MAY IS CANCER RESEARCH MONTH

  • admin | March 24, 2021

    Proving that there really is a month for everything, it turns out that May is cancer research month! We thought therefore it would be a good time to reflect on some basic concepts related to cancer research, and what it all means for people living with myeloproliferative neoplasms (MPN).

    Research, broadly defined, is the systematic investigation to establish facts and reach new conclusions. For cancer research, this can be divided into Basic, Translational, Clinical and Epidemiological. Each approaches the questions associated with different types of cancer with a different framework for answering their particular question.

    To bring it full circle, a new trend detected via epidemiological research could suggest a new hypothesis for a basic researcher to pursue. As tantalizing as the immediacy of a clinical research project is, without basic and epidemiological research to underpin your theories about a particular problem, finding the right fit between medicine and cancer is like finding a needle in a haystack. Each of these approaches takes resources of time (researchers & patients), money (non-profit, government, industry), infrastructure (medical centers, government, industry, non-profit) to pursue.

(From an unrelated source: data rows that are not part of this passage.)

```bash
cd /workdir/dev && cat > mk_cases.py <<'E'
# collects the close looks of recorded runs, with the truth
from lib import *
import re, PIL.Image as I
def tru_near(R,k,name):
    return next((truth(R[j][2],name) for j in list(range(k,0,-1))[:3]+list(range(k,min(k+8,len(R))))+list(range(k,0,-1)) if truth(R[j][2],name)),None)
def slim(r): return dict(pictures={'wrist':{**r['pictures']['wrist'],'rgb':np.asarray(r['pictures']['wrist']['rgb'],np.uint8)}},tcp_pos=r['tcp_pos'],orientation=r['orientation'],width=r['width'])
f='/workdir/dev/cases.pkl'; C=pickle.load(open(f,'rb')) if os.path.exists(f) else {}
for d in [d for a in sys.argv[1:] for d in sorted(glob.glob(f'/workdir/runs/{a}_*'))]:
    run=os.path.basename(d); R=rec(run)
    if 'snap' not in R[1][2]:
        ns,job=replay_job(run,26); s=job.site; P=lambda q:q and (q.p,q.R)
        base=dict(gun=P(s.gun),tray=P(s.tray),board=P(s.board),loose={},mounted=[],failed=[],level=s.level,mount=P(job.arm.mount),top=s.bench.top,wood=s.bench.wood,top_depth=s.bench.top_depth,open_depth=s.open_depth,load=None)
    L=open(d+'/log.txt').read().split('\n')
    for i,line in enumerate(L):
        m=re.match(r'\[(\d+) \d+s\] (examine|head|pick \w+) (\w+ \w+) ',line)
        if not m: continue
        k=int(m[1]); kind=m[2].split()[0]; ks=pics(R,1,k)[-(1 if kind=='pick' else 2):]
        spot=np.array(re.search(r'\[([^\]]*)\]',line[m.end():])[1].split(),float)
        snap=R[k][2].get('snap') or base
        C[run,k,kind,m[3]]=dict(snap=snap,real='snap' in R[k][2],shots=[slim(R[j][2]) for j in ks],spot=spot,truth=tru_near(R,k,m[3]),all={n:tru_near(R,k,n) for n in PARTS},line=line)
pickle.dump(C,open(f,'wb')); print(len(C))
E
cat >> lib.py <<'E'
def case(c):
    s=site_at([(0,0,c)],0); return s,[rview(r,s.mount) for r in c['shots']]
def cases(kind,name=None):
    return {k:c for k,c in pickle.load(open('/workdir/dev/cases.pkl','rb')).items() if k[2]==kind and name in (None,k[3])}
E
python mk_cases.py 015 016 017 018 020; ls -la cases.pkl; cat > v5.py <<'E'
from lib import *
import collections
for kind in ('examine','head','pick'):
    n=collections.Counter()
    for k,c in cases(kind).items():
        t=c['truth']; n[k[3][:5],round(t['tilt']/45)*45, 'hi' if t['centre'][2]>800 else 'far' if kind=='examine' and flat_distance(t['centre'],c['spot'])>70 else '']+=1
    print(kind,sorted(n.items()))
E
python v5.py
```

    The pace and cost of research can be so frustrating for patients, which is why it is heartening to see initiatives like the Moonshot, which seek to accelerate cancer research, born out of the parental heartache of Vice President Joe Biden, who lost his son to brain cancer in 2015. This frustration is something that we live with daily at the Foundation, and it is why we are always on the hunt for what is not being done in MPN research. Our projects have run the gamut of what is mentioned above, and we have more exciting and expansive plans coming for 2017 and beyond.